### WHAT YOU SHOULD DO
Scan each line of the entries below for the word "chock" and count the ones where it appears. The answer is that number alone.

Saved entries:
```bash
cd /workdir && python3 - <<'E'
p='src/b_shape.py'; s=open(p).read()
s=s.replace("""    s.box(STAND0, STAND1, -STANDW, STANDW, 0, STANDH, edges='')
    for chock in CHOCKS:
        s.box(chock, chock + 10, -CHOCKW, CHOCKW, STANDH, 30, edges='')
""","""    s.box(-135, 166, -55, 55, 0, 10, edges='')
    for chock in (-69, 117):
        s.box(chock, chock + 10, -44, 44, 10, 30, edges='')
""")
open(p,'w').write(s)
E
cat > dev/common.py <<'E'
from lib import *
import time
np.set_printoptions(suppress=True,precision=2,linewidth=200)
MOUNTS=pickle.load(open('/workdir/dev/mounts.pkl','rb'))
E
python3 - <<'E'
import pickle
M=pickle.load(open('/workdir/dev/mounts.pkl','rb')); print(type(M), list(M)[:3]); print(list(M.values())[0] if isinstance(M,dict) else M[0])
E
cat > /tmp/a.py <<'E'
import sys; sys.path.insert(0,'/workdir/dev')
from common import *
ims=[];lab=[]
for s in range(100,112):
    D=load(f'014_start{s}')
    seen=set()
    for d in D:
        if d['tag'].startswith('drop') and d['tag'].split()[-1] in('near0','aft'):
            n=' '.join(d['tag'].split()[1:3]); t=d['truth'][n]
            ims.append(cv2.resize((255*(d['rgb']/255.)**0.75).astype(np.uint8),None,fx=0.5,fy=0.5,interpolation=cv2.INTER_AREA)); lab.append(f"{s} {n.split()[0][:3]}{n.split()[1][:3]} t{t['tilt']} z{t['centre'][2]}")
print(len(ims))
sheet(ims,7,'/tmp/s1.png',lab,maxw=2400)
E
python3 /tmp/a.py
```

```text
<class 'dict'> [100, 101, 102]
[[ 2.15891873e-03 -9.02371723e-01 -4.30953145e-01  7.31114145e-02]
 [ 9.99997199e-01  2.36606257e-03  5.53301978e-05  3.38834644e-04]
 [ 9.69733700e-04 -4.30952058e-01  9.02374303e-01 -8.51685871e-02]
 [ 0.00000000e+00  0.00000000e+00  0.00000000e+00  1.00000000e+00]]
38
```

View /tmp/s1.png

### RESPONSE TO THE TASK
4